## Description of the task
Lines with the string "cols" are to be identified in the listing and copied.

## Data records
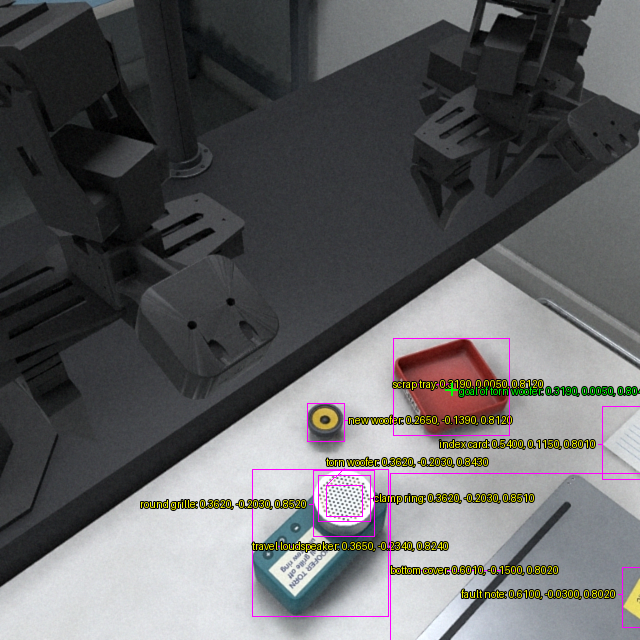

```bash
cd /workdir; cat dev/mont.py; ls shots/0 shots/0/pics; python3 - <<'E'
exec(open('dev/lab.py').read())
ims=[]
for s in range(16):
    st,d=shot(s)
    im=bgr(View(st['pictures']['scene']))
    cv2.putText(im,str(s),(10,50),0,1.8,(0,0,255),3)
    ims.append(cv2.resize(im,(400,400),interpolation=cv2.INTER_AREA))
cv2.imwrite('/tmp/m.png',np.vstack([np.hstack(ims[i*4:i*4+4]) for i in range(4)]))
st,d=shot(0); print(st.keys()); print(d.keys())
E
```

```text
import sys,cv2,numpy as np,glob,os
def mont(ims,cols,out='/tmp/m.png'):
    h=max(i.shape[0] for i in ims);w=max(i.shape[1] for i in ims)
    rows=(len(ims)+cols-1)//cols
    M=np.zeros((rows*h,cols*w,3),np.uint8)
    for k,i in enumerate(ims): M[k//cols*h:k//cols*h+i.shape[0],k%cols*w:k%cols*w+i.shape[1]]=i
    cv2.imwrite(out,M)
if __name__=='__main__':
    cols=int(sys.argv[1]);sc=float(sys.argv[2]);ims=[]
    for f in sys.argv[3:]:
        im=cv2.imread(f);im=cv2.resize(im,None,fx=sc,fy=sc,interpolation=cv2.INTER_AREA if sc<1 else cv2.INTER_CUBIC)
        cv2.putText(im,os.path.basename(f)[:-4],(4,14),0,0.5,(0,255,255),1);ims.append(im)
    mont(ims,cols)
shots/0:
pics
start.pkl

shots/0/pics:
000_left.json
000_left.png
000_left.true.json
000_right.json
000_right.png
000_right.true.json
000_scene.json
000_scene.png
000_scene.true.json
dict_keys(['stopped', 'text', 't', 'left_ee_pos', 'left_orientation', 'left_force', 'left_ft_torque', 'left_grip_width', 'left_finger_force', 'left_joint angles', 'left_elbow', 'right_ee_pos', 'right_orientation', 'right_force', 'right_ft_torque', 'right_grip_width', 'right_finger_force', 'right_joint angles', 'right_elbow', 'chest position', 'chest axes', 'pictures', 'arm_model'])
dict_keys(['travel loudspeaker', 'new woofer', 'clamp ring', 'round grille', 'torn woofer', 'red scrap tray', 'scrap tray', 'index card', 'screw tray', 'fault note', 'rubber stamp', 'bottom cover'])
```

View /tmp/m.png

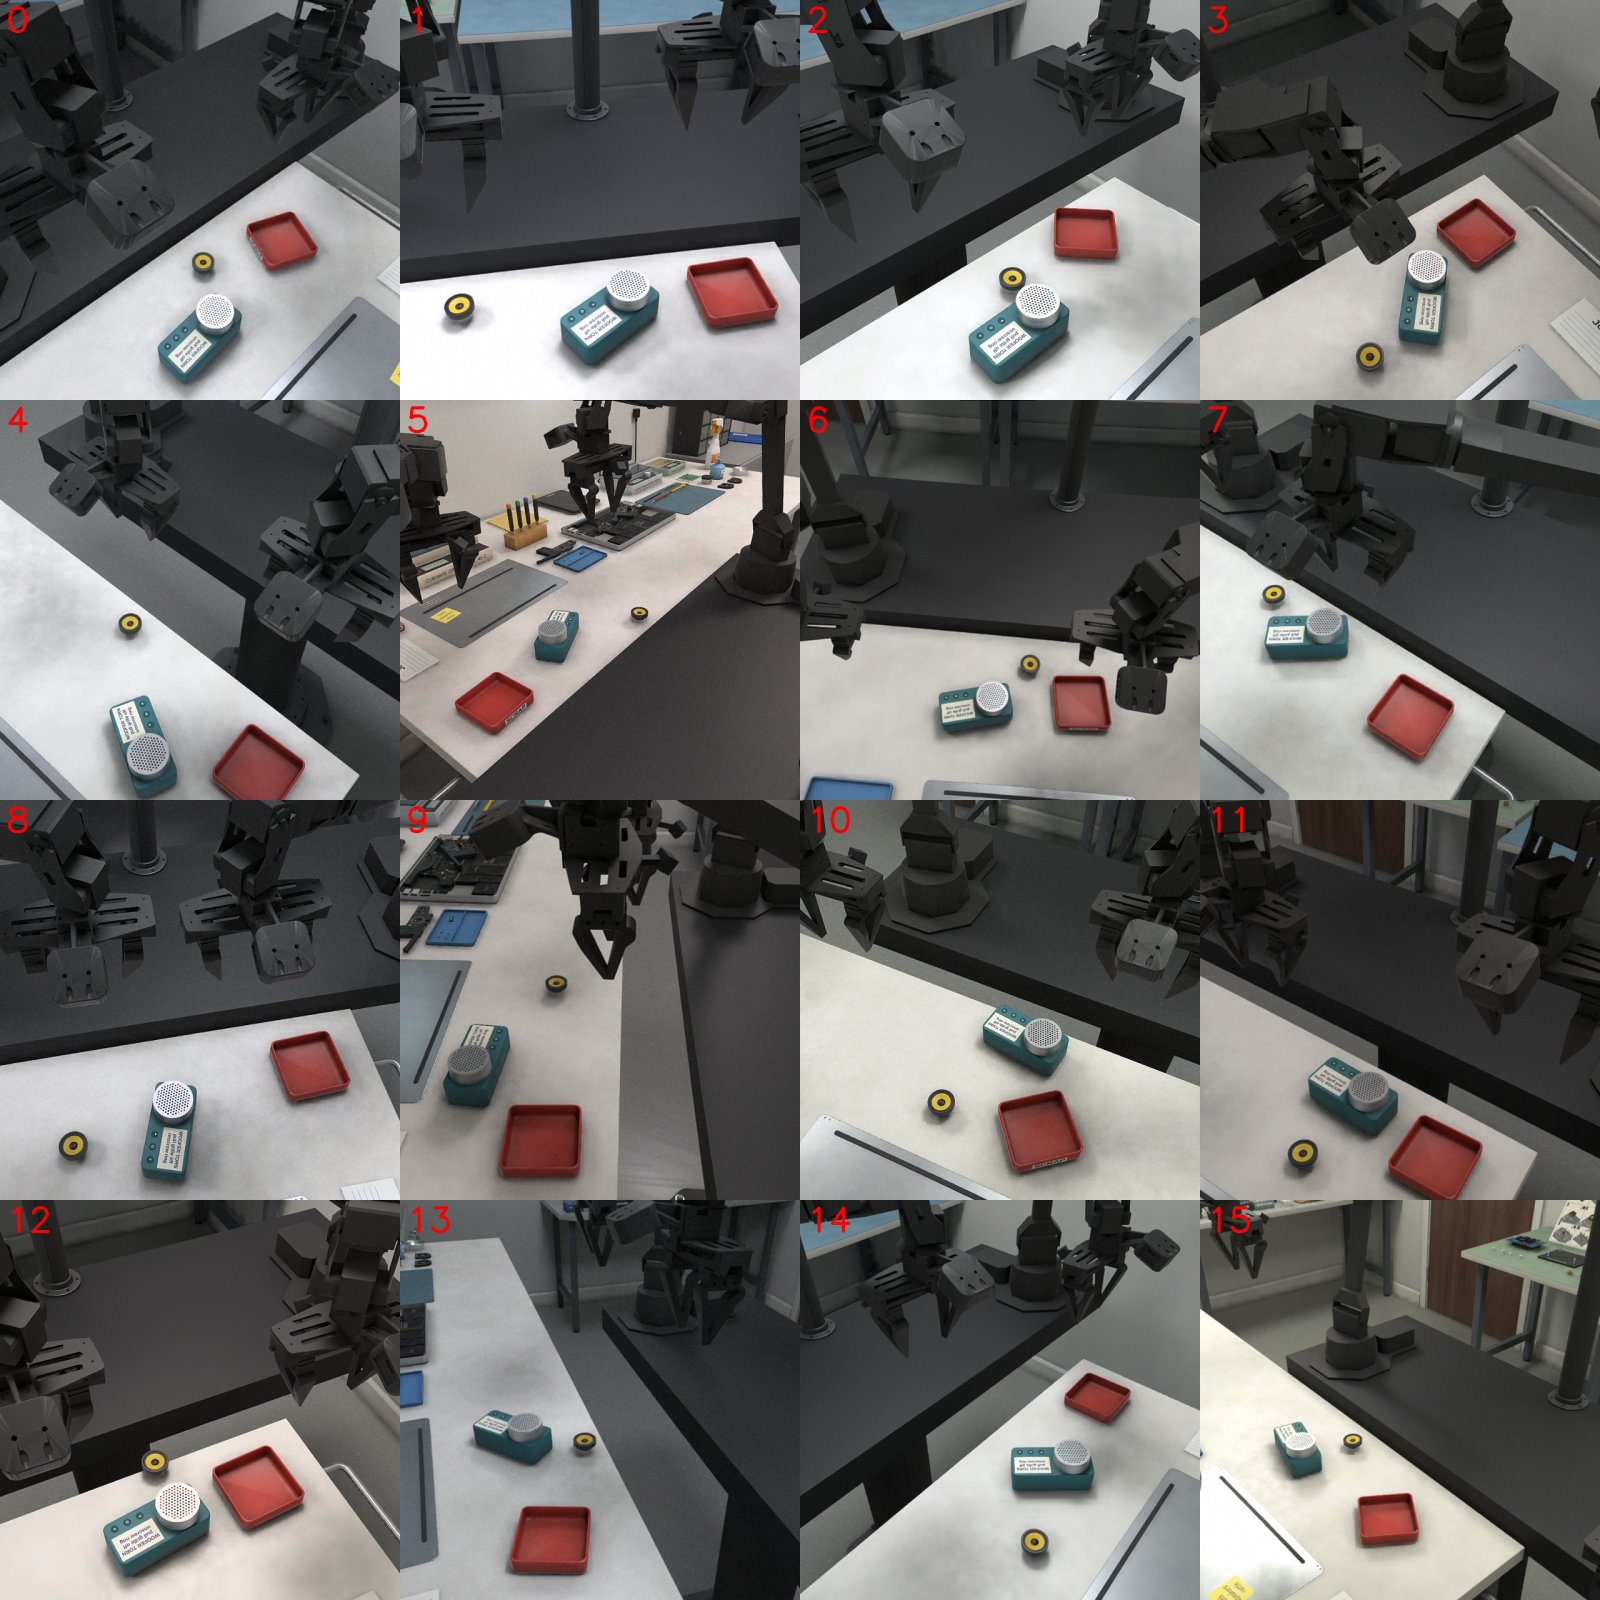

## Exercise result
def mont(ims,cols,out='/tmp/m.png'):
    rows=(len(ims)+cols-1)//cols
    M=np.zeros((rows*h,cols*w,3),np.uint8)
    for k,i in enumerate(ims): M[k//cols*h:k//cols*h+i.shape[0],k%cols*w:k%cols*w+i.shape[1]]=i
    cols=int(sys.argv[1]);sc=float(sys.argv[2]);ims=[]
    mont(ims,cols)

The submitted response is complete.